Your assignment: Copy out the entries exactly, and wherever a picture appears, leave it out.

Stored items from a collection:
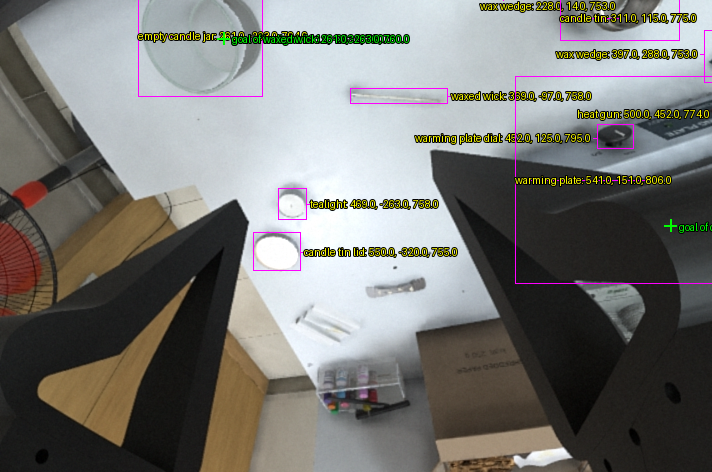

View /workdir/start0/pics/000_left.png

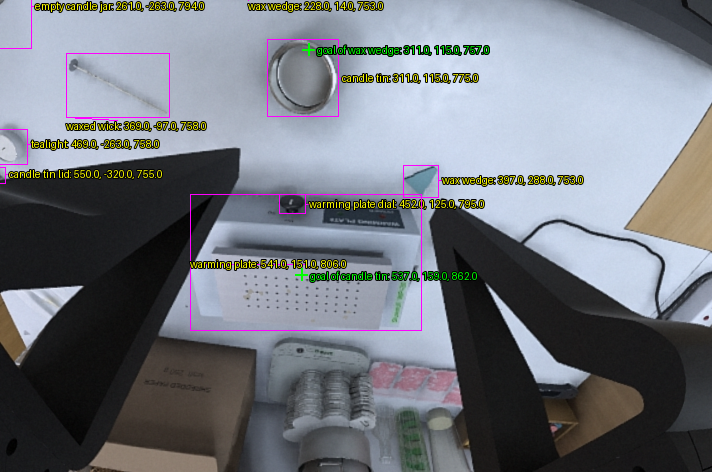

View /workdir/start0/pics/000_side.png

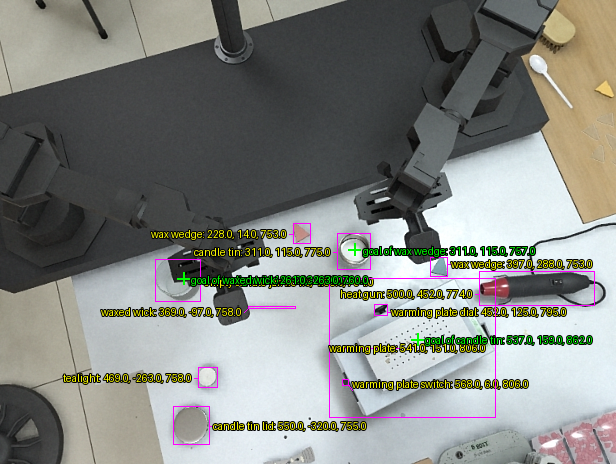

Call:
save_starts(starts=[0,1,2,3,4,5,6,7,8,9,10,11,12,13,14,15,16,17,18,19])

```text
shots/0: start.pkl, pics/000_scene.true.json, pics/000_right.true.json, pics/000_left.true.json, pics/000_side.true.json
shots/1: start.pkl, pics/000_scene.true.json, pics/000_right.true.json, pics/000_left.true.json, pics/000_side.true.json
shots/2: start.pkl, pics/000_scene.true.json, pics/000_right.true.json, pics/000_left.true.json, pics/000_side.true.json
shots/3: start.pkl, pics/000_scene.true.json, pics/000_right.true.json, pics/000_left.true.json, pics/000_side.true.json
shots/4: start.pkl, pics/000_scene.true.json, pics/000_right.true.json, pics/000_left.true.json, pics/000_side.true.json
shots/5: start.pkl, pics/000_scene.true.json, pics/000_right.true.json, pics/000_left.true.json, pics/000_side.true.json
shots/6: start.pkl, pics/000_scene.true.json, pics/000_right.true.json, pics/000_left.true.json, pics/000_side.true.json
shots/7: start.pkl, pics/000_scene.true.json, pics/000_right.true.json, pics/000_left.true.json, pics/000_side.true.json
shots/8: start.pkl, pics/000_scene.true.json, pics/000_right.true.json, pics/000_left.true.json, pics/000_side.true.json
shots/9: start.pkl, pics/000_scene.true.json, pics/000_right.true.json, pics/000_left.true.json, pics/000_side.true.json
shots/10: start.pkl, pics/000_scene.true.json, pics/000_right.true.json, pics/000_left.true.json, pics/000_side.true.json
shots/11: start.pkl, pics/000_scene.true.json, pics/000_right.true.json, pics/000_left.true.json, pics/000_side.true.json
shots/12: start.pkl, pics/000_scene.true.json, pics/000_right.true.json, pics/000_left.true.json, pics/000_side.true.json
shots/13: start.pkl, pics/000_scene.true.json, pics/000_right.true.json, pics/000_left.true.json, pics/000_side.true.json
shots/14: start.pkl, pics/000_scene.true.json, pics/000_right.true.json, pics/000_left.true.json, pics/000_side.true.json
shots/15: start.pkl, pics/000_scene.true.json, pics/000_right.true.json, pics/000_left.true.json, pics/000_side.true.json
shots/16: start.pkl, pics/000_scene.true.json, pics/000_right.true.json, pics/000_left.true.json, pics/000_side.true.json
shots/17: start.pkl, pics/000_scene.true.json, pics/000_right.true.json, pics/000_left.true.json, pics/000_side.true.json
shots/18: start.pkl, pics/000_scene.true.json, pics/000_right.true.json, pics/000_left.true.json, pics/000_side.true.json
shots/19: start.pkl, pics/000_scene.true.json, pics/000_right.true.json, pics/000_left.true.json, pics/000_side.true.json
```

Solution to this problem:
View /workdir/start0/pics/000_left.png


View /workdir/start0/pics/000_side.png


Call:
save_starts(starts=[0,1,2,3,4,5,6,7,8,9,10,11,12,13,14,15,16,17,18,19])

```text
shots/0: start.pkl, pics/000_scene.true.json, pics/000_right.true.json, pics/000_left.true.json, pics/000_side.true.json
shots/1: start.pkl, pics/000_scene.true.json, pics/000_right.true.json, pics/000_left.true.json, pics/000_side.true.json
shots/2: start.pkl, pics/000_scene.true.json, pics/000_right.true.json, pics/000_left.true.json, pics/000_side.true.json
shots/3: start.pkl, pics/000_scene.true.json, pics/000_right.true.json, pics/000_left.true.json, pics/000_side.true.json
shots/4: start.pkl, pics/000_scene.true.json, pics/000_right.true.json, pics/000_left.true.json, pics/000_side.true.json
shots/5: start.pkl, pics/000_scene.true.json, pics/000_right.true.json, pics/000_left.true.json, pics/000_side.true.json
shots/6: start.pkl, pics/000_scene.true.json, pics/000_right.true.json, pics/000_left.true.json, pics/000_side.true.json
shots/7: start.pkl, pics/000_scene.true.json, pics/000_right.true.json, pics/000_left.true.json, pics/000_side.true.json
shots/8: start.pkl, pics/000_scene.true.json, pics/000_right.true.json, pics/000_left.true.json, pics/000_side.true.json
shots/9: start.pkl, pics/000_scene.true.json, pics/000_right.true.json, pics/000_left.true.json, pics/000_side.true.json
shots/10: start.pkl, pics/000_scene.true.json, pics/000_right.true.json, pics/000_left.true.json, pics/000_side.true.json
shots/11: start.pkl, pics/000_scene.true.json, pics/000_right.true.json, pics/000_left.true.json, pics/000_side.true.json
shots/12: start.pkl, pics/000_scene.true.json, pics/000_right.true.json, pics/000_left.true.json, pics/000_side.true.json
shots/13: start.pkl, pics/000_scene.true.json, pics/000_right.true.json, pics/000_left.true.json, pics/000_side.true.json
shots/14: start.pkl, pics/000_scene.true.json, pics/000_right.true.json, pics/000_left.true.json, pics/000_side.true.json
shots/15: start.pkl, pics/000_scene.true.json, pics/000_right.true.json, pics/000_left.true.json, pics/000_side.true.json
shots/16: start.pkl, pics/000_scene.true.json, pics/000_right.true.json, pics/000_left.true.json, pics/000_side.true.json
shots/17: start.pkl, pics/000_scene.true.json, pics/000_right.true.json, pics/000_left.true.json, pics/000_side.true.json
shots/18: start.pkl, pics/000_scene.true.json, pics/000_right.true.json, pics/000_left.true.json, pics/000_side.true.json
shots/19: start.pkl, pics/000_scene.true.json, pics/000_right.true.json, pics/000_left.true.json, pics/000_side.true.json
```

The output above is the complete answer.